Parte das forças de oposição ainda chegou a pensar em marchar até o palácio presidencial, mas foi convencida a abandonar a ideia para não entrar em choque com a guarda leal a Mubarak. O governo fez o que pôde para deslegitimar a manifestação. Segundo a TV estatal, o movimento tratava-se de uma "iniciativa de agentes estrangeiros que tinha como objetivo desestabilizar o país". O egípcio que não tinha TV a cabo, apenas viu imagens distantes do local. A rede estatal também optou por mostrar um segundo protesto organizado em apoio a Mubarak. O evento não reuniu sequer mil pessoas, mas era mostrado com o mesmo destaque.

A TV ainda declarou que o protesto era perda de tempo e pedia que as pessoas voltassem a suas casas e trabalhos para acabar com a paralisação da economia do Egito. A TV estatal ainda pedia que a população não assistisse a emissoras estrangeiras.

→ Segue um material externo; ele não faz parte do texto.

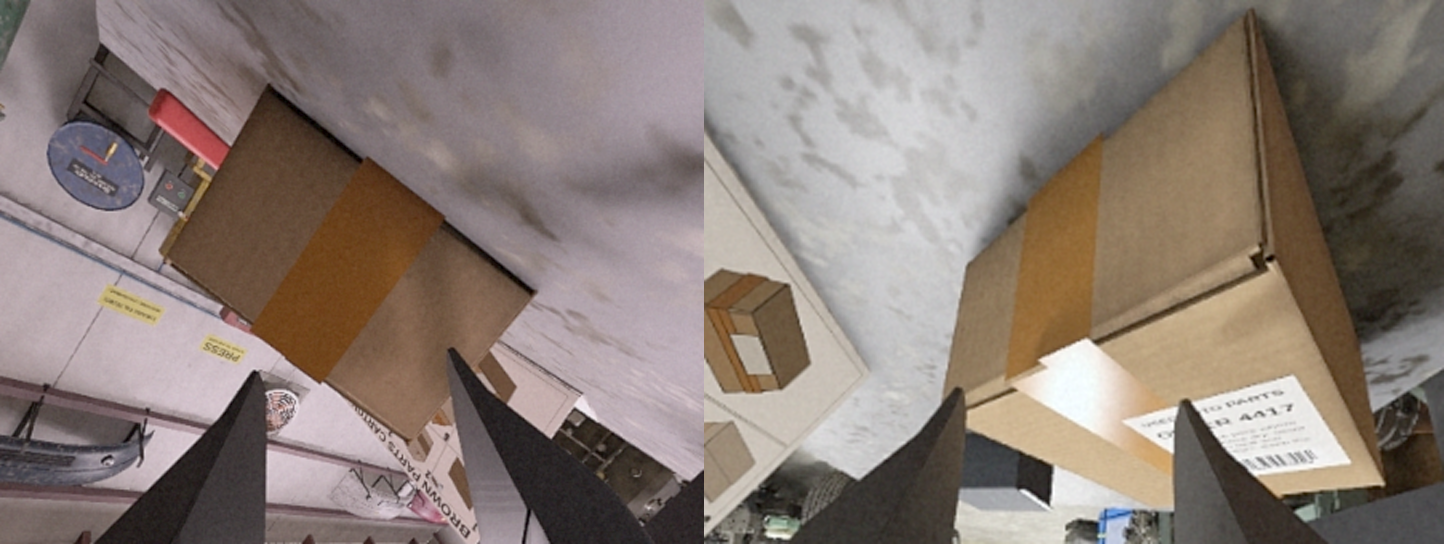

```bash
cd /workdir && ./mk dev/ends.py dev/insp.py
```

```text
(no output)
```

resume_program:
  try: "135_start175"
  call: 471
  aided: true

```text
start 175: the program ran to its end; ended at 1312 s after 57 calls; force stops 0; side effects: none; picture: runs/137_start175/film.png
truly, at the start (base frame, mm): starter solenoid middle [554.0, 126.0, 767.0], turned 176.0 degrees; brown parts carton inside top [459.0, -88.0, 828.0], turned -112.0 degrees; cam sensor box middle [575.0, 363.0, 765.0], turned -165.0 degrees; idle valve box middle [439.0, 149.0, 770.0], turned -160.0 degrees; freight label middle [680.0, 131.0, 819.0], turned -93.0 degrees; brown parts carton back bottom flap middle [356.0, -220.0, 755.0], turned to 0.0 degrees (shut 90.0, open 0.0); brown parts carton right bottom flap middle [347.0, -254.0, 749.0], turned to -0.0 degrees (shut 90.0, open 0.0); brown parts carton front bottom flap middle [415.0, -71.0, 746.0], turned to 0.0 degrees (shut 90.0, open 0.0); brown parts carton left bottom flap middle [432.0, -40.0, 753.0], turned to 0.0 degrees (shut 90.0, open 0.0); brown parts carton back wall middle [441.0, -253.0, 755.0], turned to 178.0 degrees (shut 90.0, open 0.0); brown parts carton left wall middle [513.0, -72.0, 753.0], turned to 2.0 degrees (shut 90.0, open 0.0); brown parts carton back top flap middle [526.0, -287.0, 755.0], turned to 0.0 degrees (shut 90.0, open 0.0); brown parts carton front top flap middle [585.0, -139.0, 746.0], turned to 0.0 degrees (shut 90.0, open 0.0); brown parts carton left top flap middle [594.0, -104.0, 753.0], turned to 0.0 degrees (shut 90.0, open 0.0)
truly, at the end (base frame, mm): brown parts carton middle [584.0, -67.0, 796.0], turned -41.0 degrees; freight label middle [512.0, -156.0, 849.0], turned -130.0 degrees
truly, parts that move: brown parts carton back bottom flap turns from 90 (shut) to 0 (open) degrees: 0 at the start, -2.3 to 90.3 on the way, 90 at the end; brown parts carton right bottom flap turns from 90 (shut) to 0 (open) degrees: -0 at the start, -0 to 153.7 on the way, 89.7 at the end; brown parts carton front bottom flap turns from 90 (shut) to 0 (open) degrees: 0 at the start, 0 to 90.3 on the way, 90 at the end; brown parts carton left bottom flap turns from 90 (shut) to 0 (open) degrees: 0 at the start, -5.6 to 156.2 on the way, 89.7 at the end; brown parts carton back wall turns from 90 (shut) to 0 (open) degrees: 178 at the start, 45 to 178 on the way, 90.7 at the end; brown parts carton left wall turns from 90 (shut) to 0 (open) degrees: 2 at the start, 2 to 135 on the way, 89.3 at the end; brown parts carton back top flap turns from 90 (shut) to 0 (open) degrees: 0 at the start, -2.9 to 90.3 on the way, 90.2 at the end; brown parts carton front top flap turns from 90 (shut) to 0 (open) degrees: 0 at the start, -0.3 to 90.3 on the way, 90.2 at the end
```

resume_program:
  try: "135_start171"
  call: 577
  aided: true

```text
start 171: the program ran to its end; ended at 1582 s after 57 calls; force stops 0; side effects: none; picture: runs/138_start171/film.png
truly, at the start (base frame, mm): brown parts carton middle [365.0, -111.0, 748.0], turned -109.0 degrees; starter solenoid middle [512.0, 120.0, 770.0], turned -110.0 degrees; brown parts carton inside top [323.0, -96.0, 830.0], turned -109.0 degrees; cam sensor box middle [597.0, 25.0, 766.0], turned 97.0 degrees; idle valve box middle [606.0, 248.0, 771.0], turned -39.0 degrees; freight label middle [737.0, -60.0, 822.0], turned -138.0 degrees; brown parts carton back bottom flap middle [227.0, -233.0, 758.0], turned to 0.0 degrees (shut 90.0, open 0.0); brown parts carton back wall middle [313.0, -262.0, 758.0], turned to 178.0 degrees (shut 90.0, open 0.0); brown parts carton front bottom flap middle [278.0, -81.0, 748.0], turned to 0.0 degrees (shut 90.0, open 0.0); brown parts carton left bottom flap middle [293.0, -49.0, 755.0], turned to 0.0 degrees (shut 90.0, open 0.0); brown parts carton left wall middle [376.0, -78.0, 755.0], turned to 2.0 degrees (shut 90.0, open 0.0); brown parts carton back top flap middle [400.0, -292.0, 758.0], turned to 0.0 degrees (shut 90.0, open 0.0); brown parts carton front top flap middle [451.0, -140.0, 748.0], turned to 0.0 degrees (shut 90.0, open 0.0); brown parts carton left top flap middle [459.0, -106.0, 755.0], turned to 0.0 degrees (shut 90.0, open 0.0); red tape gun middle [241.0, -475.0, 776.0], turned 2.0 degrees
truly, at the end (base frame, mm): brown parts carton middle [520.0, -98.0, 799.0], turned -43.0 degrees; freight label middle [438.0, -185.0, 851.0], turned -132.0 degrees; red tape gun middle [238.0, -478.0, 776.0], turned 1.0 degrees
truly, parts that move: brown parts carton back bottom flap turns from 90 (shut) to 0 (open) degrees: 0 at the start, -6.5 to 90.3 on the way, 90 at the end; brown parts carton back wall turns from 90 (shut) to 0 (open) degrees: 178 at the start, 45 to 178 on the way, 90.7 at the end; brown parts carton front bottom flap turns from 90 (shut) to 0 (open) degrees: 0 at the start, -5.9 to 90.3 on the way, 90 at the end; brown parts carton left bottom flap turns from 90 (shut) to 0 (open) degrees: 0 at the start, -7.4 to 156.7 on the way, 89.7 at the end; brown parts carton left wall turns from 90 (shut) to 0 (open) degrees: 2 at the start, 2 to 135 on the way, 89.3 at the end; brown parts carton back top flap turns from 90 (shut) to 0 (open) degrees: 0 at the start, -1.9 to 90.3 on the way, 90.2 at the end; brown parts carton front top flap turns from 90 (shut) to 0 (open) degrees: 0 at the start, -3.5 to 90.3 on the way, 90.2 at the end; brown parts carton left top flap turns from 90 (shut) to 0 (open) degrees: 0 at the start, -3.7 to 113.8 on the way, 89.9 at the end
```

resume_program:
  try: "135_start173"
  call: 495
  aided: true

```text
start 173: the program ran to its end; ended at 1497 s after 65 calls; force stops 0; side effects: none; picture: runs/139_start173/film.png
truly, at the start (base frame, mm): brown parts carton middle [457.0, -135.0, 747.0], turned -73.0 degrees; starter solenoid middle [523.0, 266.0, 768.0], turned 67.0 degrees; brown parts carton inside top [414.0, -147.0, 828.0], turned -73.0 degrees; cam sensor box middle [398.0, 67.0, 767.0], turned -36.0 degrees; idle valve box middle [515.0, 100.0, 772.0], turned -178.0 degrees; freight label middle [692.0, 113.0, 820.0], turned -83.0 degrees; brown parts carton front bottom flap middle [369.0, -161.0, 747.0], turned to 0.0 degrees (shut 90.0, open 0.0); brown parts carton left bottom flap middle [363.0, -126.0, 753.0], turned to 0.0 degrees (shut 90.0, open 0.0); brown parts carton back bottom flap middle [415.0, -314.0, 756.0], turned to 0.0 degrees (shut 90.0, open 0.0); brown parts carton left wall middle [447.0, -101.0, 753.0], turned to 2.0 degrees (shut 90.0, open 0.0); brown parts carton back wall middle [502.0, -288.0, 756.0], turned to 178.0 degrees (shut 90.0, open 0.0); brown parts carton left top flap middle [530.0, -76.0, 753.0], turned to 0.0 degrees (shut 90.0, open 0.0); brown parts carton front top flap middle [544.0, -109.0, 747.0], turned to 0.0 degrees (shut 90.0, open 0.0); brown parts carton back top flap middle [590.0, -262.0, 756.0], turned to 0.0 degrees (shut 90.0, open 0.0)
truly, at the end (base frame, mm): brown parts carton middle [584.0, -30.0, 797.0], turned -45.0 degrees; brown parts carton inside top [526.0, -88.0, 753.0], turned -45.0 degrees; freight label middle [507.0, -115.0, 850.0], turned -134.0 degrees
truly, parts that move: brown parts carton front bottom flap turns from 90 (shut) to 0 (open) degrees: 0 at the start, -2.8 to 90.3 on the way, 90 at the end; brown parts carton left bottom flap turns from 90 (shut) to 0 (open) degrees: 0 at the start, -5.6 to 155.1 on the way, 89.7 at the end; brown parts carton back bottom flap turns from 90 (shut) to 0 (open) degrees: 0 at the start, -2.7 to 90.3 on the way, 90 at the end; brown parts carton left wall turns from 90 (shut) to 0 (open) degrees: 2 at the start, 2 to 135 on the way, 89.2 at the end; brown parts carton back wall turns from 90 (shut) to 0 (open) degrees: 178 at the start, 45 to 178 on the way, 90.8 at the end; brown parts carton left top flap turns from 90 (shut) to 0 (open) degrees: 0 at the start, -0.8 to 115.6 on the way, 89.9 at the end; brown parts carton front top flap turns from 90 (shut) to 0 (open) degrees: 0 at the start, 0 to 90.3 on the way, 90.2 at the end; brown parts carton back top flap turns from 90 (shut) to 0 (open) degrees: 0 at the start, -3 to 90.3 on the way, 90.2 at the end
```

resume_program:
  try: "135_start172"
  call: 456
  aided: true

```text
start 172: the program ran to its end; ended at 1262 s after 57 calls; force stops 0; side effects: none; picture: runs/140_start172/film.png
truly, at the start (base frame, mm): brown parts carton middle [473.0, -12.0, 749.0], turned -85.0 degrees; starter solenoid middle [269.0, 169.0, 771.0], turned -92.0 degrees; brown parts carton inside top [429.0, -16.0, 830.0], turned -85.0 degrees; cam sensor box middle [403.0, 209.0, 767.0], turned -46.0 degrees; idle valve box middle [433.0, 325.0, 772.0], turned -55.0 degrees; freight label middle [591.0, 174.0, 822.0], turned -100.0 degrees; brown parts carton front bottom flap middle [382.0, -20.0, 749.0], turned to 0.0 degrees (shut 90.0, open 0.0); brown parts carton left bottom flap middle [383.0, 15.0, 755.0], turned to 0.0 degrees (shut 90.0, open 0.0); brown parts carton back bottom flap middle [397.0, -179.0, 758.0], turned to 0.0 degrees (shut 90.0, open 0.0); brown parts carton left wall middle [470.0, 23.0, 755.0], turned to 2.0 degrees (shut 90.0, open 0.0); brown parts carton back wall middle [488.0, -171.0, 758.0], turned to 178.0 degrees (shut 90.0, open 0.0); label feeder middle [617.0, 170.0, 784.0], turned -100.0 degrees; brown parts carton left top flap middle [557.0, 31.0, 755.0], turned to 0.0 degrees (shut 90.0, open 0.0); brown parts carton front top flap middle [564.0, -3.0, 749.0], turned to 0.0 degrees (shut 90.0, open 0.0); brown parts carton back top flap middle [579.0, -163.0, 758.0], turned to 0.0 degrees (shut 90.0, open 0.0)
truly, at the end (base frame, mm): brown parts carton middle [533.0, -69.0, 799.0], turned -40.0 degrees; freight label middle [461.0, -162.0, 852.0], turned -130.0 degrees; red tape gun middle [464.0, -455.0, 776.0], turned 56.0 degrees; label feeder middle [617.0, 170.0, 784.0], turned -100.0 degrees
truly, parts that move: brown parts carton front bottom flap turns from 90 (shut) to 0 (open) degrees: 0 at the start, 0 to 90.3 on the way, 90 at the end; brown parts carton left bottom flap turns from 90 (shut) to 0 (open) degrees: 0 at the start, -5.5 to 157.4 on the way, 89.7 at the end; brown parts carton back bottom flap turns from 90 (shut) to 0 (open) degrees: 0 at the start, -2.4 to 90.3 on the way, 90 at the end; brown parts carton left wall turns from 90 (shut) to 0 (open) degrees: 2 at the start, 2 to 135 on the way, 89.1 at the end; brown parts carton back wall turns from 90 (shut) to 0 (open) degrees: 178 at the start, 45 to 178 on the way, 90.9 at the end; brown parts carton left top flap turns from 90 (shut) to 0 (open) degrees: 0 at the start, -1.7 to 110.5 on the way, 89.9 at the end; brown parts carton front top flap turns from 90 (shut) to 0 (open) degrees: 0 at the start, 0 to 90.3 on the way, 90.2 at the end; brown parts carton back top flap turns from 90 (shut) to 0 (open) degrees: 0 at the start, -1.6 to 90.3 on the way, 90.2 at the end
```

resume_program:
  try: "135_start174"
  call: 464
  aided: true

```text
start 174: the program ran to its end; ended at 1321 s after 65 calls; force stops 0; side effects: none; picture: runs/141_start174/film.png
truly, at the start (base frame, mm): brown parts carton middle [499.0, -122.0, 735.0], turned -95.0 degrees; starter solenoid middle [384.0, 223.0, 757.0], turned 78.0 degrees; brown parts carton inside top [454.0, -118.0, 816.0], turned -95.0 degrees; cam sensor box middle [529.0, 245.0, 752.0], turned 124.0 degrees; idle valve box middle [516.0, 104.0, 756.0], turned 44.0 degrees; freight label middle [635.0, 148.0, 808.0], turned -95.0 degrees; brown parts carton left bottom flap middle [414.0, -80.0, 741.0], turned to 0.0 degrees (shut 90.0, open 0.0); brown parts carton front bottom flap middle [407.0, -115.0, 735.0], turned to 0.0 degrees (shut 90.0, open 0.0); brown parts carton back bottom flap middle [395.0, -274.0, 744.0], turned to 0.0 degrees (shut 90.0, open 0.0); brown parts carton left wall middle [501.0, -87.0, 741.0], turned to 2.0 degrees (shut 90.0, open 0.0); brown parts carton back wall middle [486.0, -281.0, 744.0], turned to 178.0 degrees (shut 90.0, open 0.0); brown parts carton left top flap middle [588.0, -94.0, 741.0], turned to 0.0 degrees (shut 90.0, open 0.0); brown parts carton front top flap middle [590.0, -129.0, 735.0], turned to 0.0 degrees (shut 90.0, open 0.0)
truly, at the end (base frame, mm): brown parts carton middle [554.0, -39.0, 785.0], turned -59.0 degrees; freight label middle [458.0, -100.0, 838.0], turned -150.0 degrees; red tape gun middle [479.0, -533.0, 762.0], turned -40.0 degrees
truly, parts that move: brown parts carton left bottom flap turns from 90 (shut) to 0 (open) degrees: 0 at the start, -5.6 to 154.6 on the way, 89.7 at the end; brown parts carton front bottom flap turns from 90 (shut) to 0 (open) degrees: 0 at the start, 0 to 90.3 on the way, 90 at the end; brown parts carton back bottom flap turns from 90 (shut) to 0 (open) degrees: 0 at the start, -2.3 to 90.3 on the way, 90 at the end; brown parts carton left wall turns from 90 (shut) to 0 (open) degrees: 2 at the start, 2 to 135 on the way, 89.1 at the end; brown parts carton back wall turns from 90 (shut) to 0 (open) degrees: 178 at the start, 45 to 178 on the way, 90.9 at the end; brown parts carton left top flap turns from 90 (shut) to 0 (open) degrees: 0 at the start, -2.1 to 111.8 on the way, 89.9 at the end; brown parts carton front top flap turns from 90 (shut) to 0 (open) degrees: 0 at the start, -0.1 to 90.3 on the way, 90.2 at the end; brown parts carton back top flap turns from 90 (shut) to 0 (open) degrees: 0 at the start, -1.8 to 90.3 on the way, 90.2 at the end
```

Fontes nos partidos ainda informaram que, na segunda-feira e na terça-feira, entre 20 e 30 líderes da oposição foram sequestrados pelos agentes secretos do governo. Mas nem isso parou a manifestação. Ahmed Diab, assistente de professor, disse que viajou 200 quilômetros entre sua cidade e o Cairo para o protesto. "Este é um dia histórico", disse. "Hoje, o destino de 80 milhões ganhou uma nova dimensão."

MÍDIA ATACADA

Pelo telefone

O Google lançou uma campanha no Egito, onde o último provedor de internet saiu do ar anteontem, para que a população possa postar informações no Twitter pelo telefone. Três linhas foram divulgadas. A empresa informou que um de seus executivos está desaparecido no país.

Falta de ética

A apresentadora Soha el-Nakash anunciou ontem sua demissão do canal estatal Nile News. Ela disse que ficou estarrecida com a emissora que, no segundo dia dos protestos, transmitia notícias falsas de calma nas ruas.